Two very different takes on cold email this week. One from a guy who's great at receiving them. One from a team trying to send a thousand a day with AI. Here's what I took away from both.

Two Videos, One Pattern

I watch a lot of cold email content. Most of it is forgettable. This week two videos stood out, and not for the same reasons. The first is Tim Ferriss riffing on how to write an email that gets a response from someone famous. The second is Instantly walking through a Claude Code workflow that claims to send 1,000 deeply personalized emails per day.

On the surface, these two videos have nothing to do with each other. One guy is describing how to land a podcast guest. The other is building an agentic AI pipeline in a terminal window. But once you watch both, the same message keeps showing up: generic outreach is dead, and the gap between real personalization and fake personalization is exactly where most people lose.

Let me break them down one at a time.

Tim Ferriss: Credibility-First Cold Email Framework

Tim Ferriss is not a cold email practitioner. He is not sending sequences or running campaigns. He is describing the world from the inbox side, which is actually more useful than most cold email tutorials you'll find online.

His framework is short and worth stealing. Let me lay it out.

The Subject Line Hierarchy

Ferriss says he puts credibility in the subject line. His go-to format is something like: For [Recipient] via [Mutual Connection] - Tim Ferriss.
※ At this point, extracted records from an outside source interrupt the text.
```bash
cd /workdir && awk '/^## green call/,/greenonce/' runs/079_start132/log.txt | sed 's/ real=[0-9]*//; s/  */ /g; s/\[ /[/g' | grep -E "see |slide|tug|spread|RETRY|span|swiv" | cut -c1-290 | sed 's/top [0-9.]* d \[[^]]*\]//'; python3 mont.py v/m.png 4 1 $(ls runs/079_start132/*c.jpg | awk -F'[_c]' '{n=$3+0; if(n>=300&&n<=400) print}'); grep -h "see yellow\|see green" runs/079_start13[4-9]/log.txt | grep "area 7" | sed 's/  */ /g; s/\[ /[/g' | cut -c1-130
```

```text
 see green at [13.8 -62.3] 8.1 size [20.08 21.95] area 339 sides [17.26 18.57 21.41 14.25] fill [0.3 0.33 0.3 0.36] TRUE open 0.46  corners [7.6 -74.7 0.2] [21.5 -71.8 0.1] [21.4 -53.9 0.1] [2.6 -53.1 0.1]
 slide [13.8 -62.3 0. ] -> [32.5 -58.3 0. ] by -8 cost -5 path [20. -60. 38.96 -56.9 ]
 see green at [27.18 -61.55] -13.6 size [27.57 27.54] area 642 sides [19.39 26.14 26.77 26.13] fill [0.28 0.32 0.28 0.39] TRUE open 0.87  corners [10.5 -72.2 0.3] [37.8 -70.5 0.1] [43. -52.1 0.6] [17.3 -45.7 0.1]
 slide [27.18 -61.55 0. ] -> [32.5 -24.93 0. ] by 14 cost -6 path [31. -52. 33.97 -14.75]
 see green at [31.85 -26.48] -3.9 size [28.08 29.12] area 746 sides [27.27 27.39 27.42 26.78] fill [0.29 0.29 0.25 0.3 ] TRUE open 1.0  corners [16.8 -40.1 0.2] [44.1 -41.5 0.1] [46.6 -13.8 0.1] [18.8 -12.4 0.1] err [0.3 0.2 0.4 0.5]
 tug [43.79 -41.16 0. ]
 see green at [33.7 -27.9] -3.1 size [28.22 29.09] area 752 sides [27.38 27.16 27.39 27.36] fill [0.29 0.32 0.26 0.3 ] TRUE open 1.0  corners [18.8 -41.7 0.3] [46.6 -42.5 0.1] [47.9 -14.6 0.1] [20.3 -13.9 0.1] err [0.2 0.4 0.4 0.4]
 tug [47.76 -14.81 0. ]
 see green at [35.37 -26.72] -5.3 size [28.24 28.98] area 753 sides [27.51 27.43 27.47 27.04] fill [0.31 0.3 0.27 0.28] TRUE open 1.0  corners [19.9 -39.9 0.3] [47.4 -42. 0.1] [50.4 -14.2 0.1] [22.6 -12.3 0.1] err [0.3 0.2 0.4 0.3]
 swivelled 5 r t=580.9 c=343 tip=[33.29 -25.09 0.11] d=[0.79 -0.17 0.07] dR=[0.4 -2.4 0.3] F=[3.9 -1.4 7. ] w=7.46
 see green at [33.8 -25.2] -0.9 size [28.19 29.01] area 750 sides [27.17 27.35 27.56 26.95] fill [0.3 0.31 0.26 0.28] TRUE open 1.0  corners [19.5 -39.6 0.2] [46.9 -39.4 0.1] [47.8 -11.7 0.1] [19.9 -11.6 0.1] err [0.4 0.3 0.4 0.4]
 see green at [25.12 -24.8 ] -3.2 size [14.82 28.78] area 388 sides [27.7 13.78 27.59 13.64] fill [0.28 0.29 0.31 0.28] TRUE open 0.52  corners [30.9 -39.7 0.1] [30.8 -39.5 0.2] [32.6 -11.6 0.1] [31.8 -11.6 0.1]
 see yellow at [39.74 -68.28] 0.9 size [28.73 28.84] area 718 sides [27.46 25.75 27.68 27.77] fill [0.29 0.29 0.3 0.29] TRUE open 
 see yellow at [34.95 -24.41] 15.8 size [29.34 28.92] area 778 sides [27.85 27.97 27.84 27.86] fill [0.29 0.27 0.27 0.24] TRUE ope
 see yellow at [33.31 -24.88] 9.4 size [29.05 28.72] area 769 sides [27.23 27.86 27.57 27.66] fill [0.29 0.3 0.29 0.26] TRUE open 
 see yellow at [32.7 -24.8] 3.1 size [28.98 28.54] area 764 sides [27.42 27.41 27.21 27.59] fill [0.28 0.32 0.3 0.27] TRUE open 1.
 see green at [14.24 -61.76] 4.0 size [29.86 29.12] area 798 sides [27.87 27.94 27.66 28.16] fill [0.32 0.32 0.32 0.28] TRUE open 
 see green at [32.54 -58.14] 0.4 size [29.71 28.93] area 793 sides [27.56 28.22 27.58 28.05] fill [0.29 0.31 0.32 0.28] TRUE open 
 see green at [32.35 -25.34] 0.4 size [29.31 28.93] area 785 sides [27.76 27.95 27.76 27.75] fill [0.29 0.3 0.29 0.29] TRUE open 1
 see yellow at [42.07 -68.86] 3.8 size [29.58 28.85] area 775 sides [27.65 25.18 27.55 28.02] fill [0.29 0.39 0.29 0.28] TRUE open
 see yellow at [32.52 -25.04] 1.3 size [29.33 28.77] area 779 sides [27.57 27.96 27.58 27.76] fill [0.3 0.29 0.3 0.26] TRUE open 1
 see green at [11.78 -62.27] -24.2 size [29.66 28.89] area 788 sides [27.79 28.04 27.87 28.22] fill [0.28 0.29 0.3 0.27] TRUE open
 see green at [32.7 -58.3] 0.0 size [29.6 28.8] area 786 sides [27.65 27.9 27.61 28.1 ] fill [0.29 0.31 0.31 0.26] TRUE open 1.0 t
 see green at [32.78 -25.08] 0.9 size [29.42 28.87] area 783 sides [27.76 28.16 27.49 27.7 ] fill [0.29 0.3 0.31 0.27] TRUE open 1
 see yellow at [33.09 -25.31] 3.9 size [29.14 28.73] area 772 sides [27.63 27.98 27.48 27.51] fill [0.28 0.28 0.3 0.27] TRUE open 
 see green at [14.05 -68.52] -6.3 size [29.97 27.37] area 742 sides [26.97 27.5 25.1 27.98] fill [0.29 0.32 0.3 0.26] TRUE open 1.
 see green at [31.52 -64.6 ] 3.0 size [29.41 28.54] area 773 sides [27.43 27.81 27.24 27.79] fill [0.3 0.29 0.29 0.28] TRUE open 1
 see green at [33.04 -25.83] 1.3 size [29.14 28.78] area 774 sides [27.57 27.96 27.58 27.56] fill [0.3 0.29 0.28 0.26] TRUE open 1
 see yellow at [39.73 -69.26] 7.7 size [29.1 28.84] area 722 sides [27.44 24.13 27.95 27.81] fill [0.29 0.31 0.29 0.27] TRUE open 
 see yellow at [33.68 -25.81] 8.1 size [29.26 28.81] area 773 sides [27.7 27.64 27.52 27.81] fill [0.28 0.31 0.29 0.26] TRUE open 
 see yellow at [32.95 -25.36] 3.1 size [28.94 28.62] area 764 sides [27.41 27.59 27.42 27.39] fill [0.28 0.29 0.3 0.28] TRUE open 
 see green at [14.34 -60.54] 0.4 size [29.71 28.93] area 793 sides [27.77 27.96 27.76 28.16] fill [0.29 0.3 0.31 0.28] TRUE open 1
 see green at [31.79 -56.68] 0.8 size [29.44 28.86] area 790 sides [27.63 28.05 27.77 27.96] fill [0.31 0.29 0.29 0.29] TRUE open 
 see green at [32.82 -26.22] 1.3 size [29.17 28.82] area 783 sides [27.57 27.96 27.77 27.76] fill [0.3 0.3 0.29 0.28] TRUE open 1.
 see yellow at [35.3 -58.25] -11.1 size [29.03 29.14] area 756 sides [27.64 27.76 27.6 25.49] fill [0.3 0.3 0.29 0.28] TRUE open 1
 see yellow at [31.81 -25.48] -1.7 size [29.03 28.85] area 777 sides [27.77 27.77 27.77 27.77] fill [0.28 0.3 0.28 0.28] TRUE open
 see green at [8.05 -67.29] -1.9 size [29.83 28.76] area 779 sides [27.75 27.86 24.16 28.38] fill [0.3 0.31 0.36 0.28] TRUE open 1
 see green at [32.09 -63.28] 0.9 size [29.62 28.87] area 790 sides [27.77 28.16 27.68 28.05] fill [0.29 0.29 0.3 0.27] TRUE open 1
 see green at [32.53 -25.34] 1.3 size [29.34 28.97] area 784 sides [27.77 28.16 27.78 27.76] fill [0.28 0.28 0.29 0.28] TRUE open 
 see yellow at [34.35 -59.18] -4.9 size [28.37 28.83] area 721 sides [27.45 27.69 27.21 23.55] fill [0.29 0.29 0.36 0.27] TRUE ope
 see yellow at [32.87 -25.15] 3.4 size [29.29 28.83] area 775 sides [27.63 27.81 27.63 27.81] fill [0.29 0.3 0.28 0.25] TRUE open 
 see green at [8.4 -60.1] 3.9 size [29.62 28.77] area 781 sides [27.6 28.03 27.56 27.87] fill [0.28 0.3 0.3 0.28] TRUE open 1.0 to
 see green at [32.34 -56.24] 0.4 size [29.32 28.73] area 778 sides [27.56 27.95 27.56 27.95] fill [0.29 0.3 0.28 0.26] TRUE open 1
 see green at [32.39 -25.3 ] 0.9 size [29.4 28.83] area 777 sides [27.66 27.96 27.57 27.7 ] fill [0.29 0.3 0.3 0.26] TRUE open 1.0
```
The logic is sound. Subject lines get truncated on mobile. If your name is first and nobody knows you, the email disappears. If the mutual connection or the recipient's name is first, there's a reason to open. He specifically mentions leading with the name the recipient recognizes before your own name, because on a truncated screen, that name is what survives.

I've used a version of this for years. We call it the referral first line. The format I've seen work at scale is: Referred by [Name] as the subject, and then immediately in the first line, explain the connection. It works because it borrows trust from a relationship the recipient already has. If you want to see how this plays against other subject line formats, check out our full subject line breakdown here.

One thing he adds that I want to highlight: he warns people not to fake the connection. Quote from the transcript: "You better actually know. Assume the person you're emailing is going to immediately text those people. And they will."

He says nine times out of ten, the mutual connection says they've never heard of the person. At that point, you're gone. Not just from that email. Your reputation is damaged with both of them. I've seen this happen at scale with agency outreach. People mention a name they met once at a conference like it's a close referral. It almost always backfires. If the connection is weak, don't use the name. Use the organization. Use the event. Use the context. Don't imply a friendship that doesn't exist.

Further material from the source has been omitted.